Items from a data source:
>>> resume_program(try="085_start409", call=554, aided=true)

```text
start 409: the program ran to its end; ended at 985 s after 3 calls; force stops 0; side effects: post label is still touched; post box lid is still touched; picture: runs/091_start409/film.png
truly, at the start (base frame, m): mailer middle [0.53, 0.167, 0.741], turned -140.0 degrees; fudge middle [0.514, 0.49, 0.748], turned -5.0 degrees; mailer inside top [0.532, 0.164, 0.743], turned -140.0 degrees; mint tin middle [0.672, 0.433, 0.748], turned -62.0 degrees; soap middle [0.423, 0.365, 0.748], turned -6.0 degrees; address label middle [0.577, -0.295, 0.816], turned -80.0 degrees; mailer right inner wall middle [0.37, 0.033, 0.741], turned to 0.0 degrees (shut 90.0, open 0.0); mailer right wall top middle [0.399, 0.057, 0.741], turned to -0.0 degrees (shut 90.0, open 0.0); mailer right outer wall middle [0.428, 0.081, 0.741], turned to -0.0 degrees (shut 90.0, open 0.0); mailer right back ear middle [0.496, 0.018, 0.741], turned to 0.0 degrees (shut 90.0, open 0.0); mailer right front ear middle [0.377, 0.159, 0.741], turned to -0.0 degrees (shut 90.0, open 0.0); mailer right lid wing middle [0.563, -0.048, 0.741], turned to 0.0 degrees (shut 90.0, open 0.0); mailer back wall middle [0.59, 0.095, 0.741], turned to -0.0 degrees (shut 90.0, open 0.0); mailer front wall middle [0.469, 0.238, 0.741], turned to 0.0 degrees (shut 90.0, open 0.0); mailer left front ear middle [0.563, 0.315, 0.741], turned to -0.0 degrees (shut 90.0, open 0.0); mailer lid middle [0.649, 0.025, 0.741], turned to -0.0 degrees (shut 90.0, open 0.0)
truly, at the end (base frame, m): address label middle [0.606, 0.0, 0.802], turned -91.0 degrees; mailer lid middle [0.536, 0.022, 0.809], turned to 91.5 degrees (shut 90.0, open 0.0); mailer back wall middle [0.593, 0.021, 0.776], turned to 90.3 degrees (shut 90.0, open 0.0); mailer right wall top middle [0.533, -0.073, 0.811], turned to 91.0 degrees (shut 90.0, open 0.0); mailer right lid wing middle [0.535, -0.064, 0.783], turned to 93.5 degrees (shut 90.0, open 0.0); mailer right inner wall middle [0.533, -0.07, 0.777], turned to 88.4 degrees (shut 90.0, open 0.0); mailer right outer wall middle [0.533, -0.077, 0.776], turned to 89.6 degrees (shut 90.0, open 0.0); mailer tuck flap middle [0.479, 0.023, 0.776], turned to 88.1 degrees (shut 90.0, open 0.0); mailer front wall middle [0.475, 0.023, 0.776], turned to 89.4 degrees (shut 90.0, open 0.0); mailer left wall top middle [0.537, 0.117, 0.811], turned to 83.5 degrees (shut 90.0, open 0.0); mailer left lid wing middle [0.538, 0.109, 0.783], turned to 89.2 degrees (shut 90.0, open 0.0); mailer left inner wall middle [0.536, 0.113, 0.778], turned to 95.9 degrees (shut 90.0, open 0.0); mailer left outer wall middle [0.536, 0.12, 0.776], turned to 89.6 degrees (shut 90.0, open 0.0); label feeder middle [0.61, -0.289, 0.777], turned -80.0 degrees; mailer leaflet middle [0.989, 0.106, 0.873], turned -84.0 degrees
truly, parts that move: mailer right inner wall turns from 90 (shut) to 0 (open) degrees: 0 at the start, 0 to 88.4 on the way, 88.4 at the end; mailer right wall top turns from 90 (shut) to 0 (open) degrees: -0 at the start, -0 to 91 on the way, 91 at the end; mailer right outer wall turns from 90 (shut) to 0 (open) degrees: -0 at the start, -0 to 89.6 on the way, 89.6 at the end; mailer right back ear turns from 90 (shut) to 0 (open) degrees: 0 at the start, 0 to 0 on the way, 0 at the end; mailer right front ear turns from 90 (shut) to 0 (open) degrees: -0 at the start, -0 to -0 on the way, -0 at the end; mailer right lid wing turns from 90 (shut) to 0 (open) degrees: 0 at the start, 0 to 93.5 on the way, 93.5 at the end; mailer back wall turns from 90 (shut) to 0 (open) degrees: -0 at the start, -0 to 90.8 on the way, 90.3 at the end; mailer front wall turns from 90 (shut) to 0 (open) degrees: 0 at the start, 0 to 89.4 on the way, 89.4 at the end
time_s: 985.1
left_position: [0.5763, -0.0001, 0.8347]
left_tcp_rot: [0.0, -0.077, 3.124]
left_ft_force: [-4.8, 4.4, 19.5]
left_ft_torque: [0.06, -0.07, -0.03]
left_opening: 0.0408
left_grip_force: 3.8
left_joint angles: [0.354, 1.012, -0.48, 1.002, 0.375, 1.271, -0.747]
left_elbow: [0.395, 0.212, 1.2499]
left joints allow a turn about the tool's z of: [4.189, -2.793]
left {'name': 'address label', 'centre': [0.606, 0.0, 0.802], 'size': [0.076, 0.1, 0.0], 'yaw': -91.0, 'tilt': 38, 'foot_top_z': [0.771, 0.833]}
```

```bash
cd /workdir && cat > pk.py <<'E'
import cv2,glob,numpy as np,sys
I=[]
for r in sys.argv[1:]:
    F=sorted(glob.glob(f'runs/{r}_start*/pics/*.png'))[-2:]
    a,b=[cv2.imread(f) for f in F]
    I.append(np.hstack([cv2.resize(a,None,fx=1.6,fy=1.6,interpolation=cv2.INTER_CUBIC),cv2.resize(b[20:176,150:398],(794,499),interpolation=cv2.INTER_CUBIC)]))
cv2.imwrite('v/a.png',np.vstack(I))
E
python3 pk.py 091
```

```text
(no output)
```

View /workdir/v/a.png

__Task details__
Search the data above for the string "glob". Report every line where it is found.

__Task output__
import cv2,glob,numpy as np,sys
    F=sorted(glob.glob(f'runs/{r}_start*/pics/*.png'))[-2:]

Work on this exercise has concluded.